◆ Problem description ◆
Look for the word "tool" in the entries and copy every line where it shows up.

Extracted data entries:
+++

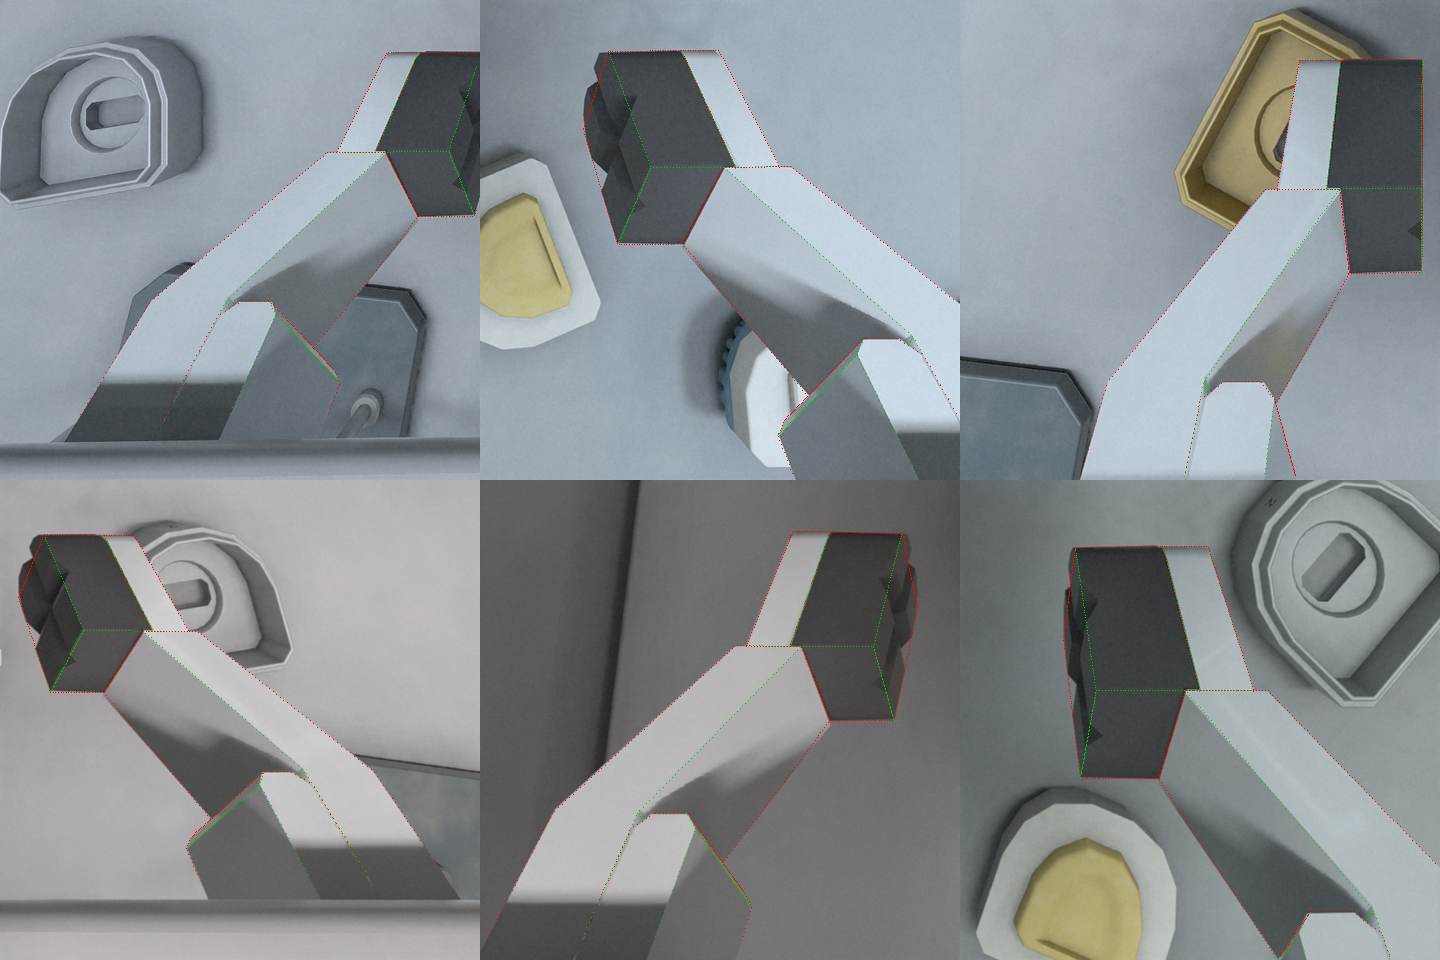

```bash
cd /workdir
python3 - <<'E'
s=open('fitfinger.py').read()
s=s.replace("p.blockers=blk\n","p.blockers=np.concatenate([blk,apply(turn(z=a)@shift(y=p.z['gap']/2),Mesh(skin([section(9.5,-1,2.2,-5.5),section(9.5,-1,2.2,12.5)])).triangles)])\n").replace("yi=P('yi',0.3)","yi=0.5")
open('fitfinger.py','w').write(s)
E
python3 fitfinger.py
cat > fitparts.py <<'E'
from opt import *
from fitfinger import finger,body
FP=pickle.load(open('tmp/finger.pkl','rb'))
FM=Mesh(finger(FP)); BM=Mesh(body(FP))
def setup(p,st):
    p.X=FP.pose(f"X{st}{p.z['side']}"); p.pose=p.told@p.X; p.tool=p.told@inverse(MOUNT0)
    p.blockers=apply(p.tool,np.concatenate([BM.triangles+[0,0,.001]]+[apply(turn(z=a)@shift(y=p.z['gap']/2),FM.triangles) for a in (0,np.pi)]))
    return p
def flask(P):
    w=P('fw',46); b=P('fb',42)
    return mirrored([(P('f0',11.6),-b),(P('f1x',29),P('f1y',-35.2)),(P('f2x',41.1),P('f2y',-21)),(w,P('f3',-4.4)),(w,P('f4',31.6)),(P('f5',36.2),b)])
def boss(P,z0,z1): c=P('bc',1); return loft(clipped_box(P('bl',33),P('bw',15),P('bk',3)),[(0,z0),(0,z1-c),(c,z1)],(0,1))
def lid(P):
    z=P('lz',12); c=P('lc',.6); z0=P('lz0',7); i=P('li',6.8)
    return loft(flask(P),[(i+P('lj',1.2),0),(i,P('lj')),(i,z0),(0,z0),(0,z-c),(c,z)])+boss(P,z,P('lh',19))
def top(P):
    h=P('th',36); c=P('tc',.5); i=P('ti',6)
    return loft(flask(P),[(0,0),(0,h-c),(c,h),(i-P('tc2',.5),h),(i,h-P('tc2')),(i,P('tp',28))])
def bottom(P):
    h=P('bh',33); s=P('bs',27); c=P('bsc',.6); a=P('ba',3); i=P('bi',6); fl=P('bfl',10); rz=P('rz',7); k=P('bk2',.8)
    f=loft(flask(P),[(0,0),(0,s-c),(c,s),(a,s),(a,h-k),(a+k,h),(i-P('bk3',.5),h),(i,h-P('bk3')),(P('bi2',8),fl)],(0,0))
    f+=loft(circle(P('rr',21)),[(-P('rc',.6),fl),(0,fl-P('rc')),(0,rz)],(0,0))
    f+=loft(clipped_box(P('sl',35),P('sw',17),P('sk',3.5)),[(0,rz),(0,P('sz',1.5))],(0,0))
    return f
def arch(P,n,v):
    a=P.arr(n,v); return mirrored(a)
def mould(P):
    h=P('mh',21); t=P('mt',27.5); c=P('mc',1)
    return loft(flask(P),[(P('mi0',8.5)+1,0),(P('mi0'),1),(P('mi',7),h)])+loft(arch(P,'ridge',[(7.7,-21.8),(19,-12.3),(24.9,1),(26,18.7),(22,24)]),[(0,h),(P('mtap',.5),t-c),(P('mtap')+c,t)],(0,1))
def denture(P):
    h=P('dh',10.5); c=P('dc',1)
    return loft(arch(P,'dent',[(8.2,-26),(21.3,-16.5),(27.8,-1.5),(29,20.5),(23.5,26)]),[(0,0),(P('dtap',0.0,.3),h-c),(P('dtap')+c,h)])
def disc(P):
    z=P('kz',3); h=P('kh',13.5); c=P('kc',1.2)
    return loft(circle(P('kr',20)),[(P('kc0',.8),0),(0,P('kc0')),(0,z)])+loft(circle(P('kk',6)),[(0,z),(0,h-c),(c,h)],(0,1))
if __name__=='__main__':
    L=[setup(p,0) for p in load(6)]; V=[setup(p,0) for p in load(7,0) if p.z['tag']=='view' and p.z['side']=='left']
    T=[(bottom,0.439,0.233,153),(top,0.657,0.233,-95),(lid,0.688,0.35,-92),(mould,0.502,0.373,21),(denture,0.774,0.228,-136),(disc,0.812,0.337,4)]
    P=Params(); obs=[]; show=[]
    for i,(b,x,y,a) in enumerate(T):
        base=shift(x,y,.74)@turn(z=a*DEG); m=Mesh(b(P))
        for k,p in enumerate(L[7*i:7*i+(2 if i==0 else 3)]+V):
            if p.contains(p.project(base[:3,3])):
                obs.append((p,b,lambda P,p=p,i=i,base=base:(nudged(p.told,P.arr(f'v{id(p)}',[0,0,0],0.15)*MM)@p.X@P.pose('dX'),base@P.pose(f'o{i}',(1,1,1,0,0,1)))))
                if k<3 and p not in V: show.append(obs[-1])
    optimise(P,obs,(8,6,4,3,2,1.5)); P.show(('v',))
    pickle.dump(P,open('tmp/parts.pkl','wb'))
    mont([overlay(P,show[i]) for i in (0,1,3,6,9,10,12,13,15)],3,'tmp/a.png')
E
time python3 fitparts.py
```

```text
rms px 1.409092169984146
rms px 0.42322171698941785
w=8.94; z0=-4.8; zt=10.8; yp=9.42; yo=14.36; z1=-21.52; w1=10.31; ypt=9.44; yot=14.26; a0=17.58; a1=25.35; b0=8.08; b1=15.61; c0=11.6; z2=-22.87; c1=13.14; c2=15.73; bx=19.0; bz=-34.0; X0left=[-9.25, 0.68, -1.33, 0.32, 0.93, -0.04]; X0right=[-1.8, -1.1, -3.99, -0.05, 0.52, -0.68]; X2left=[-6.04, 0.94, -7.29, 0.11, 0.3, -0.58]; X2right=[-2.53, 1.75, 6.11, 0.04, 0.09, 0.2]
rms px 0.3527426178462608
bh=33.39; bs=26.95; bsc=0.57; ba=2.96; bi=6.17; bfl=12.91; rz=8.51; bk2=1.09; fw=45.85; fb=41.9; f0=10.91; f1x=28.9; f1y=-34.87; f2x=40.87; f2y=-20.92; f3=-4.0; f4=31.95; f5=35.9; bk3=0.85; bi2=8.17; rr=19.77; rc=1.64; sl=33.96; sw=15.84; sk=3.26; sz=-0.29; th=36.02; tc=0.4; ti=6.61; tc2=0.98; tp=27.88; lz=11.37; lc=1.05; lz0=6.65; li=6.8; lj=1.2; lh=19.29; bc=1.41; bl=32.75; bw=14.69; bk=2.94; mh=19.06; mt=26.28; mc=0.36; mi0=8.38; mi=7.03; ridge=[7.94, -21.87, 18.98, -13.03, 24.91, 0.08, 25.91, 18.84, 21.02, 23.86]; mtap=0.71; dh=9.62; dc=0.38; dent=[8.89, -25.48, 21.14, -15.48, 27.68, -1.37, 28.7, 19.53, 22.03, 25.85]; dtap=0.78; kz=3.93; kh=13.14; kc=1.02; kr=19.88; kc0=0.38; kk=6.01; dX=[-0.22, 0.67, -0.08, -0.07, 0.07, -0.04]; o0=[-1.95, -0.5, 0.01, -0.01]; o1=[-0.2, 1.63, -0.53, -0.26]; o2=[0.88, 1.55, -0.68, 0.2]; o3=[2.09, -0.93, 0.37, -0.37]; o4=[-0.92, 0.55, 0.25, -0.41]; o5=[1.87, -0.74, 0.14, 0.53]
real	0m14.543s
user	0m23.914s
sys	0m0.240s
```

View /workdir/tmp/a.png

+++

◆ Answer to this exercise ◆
    p.X=FP.pose(f"X{st}{p.z['side']}"); p.pose=p.told@p.X; p.tool=p.told@inverse(MOUNT0)
    p.blockers=apply(p.tool,np.concatenate([BM.triangles+[0,0,.001]]+[apply(turn(z=a)@shift(y=p.z['gap']/2),FM.triangles) for a in (0,np.pi)]))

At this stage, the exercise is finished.